The following specific tournaments should be specifiable:

  • Round Robin
    • Grouped (as in the World Cup)
  • Single Elimination
    • With or without third place match
    • Double/Triple/Etc. elimination
      • Mixed or split losers bracket
  • Step ladder tournament
  • Swiss system
    • I believe this system requires a complicated initial seeding, as well as the rule that one never faces the same opponent twice.
      • No seeding is required, and is simple when used. Complicated seeding is the province of single elimination tournaments. -Ick
      • The rule of not facing an opponent twice is common, but I'm not sure if it's required. -Ick
        • I think the system should support this option though.
  • League/division system
  • Poker elimination
    • This breaks down into a kind of multi-tiered AILO doesn't it?
      • Perhaps, but I think that sort of distinction should be held off until at least the modularization step. -Ick
  • Ladder system
    • Challenge or ranking points
  • All-In Variants: AILO/AIFO/AIFOLO

Matches

Matches should be specifiable for the entire tournament or different parts of the tournament. (Or should they? Is there a situation where you would want different matches for different rounds, and you couldn't think of it as a multi-stage tournament?)

Multi-Stage Tournaments

We would want to be able to link tournaments together, in order to make a grander tournament. Multi-stage situations that need to be covered:

  • Points are carried over from one stage to another
    • Points used only for seeding
  • Eliminations occur between stages
    • Best loser exception
  • Tournaments held in parallel with promotion and relegation (as in the Rally Cup)
  • This could be handled by allowing tournaments to be defined in terms of other tournaments, including a recursive definition.
  • Wouldn't the recent double elimination tournament (AILO-4) be better defined as a single tournament? Even though the two matches could be considered different.
    • If you mean the AIDE-N, I'd say two tournaments. It's an AILO that gives you seeds for another tournament (I'm not sure if I'd call the second part a ladder or a single-elimination). I think anything you can specify as a multi-stage tournament you could describe as a single tournament, but specifying it as multi-stage simplifies things. -Ick

One Shot/Ongoing

The specification should be able to handle ongoing tournaments, or those that just happen once.

Scoring

Scores and one or more tie breakers should be specifiable for any variable in the statistics or score logs. This would cover things like the Flag Bot tournament.

Teams

Obviously teams need to be covered.
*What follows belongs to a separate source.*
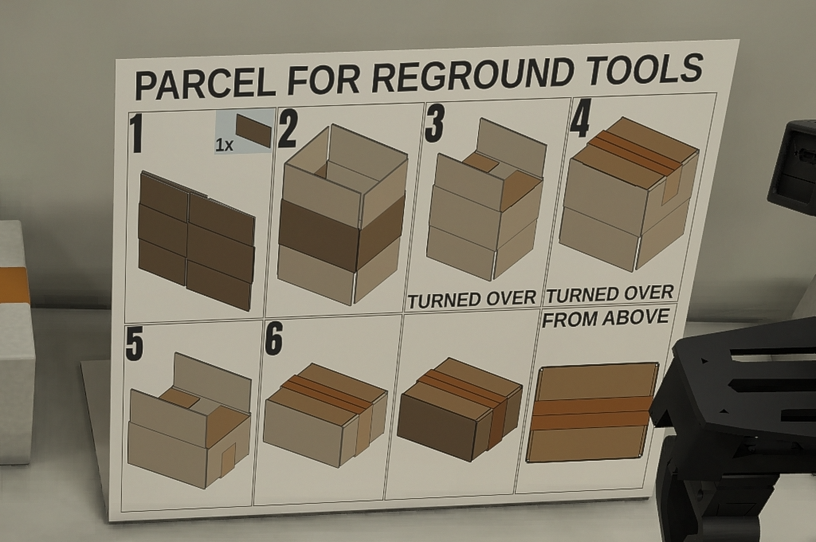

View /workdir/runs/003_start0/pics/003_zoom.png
Team situations that need to be covered:

  • A tournament without teams
  • A tournament where scores/advancement is determined by teams
  • A tournament with teams, but where scores/advancement is deteremine by individual robots.
  • Teams should be able to be set up statically before the tournament, or dynamically (based on a tournament rule), during the tournament.

Exclusions

Things we are specifically not worried about covering, although they may be covered incidentally:

  • Anything that just requires one match to run.
  • Tournament engine will not perform robot code restriction checks for those tournaments that require certain coding practices to be enforced.

Modularization

The third step would be to break down the specification into pieces, and generally decide what each of those pieces would do. We're not at this step yet, so don't put anything here, but keep it in the back of your mind.